PCI: Willis Towers Watson merger boosts Willis Re’s capabilities

PCI: Willis Towers Watson merger boosts Willis Re’s capabilities

Much has been written about how the combined operations of Willis and Towers Watson will fare, but one aspect of the business that little has been heard about is Willis Re.

From the outside at least, the reinsurance broking arm of Willis has had little impact from the merger between Willis and Towers Watson. That is mainly because Towers Watson agreed to sell its reinsurance broking arm to Jardine Lloyd Thompson back in September 2013 for some $250m.

That does not mean there is absolutely no cross over however, as some aspects of the legacy Towers Watson business will share clients with Willis Re, albeit the two units are often working with separate parts of their mutual client.

One example of this is the actuarial consultancy and software business, built from the prior Tillinghast, Watson Wyatt, and EMB operations – now rebranded as Risk Consulting & Software or RCS – that continues to operate within the larger Willis Towers Watson group.

“RCS is working with the same clients and prospects that we are, along two different but complementary angles,” James Kent, co-president for Willis Re and president of Willis Re North America, said.

“We’re generally working at the cedant’s C-suite and ceded re level around reinsurance structuring, and our colleagues at RCS are working at the actuarial and advisory level on issues such as capital modelling, reserve analysis, pricing and predictive modelling.
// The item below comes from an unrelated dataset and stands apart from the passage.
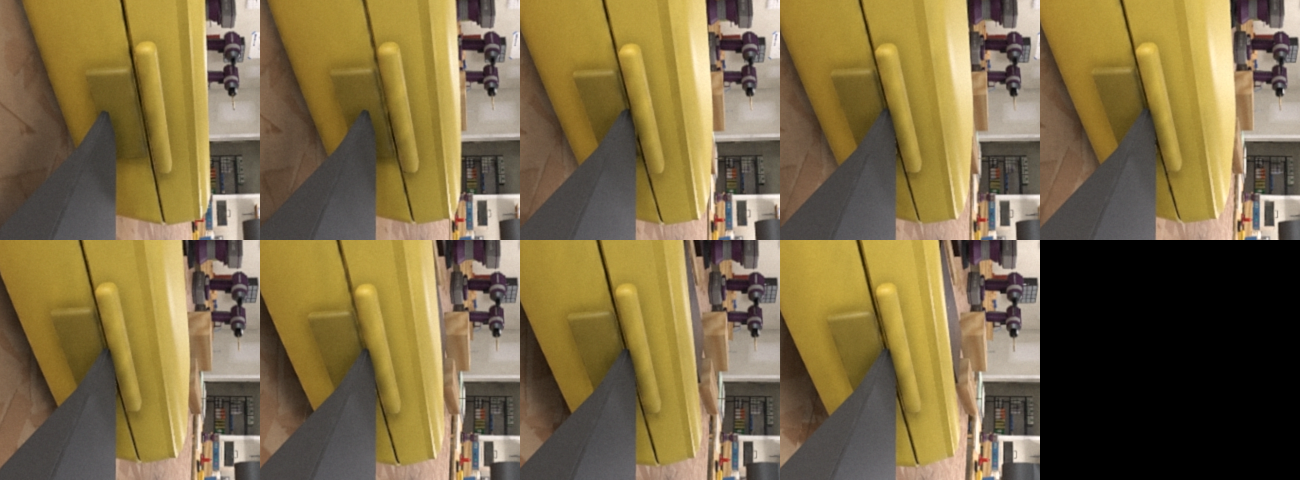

Our new joined-up model means that Willis Towers Watson is able to talk right across the spectrum of risk with an insurance company.”

As Kent explained, the merger of Willis with Towers Watson means the combined group is now able to assist insurers in every aspect of their business.

“There’s no increase to the scale of Willis Re – Towers Watson didn’t have a reinsurance broking business that we could bolt onto ours and say “We’re growing our market share because we’ve just acquired a reinsurance broker”.  Instead, what the merger brings us is something different and complementary: a reinsurance broker allied with a risk consultant and software provider.”

Many of the strong relationships that Willis Re has with the largest global insurance firms are now augmented by relationships established by the former Towers Watson.

But Kent believes there are still significant opportunities for both Willis Re and the other Willis Towers Watson businesses to reap the benefits of cross-selling their services.

“Some of our insurance clients already have significant in-house capabilities, whether that’s in enterprise risk management or investments or predictive modelling; our colleagues in RCS can still offer valuable support, but perhaps at a less intensive level.  On the other hand many of our clients and prospects have challenges in those areas and they need help with predictive modelling to improve underwriting profitability, they need enhanced capital modelling to better understand how to manage risk and they also need software to support these functions.   Many insurers are looking to replace outdated legacy systems,” said Kent.

“When you look at all of that, we’re seeing some really strong traction, particularly in the regional and specialty business, and that’s led to some notable wins,” Kent added. “Many companies want to use RCS because it’s got such great tools and expertise to help their businesses, and with the Willis Re team joined up with the RCS team, we’re seeing immediate wins with both new and existing clients. That means increased revenue to Willis Towers Watson, because RCS is a fee-based consultancy.  Besides the benefits of a joined-up offering, Willis Re clients enjoy preferred pricing on RCS services and software, so that’s another incentive to do business with the group.”

As Willis Re’s president for North America explained, it is not only the RCS business where Willis Re can benefit from the legacy Towers Watson’s relationships with certain clients.

“It’s not just RCS – some insurance companies have a strong relationship with the human capital and employee benefits part of the Towers Watson business, which can significantly shorten our sales cycle,” said Kent. “We’ve already made sales following introductions from other parts of the Willis Towers Watson group to companies where Willis Re didn’t have a particularly strong relationship before.”

Because of the challenges facing the industry, Kent said the timing of the tie-up between Willis and Towers Watson could not be better.

“We feel it’s added a different dimension to our business; both Willis Re and RCS are seeing the benefits of what we’re trying to do by joining up,” he said.

“The businesses are complementary, and as our CEO John Haley has said, it’s a merger of scope, not scale. Scope is something that really matters to a lot of our clients right now and the merger means that we can now really help them across the entirety of their business.”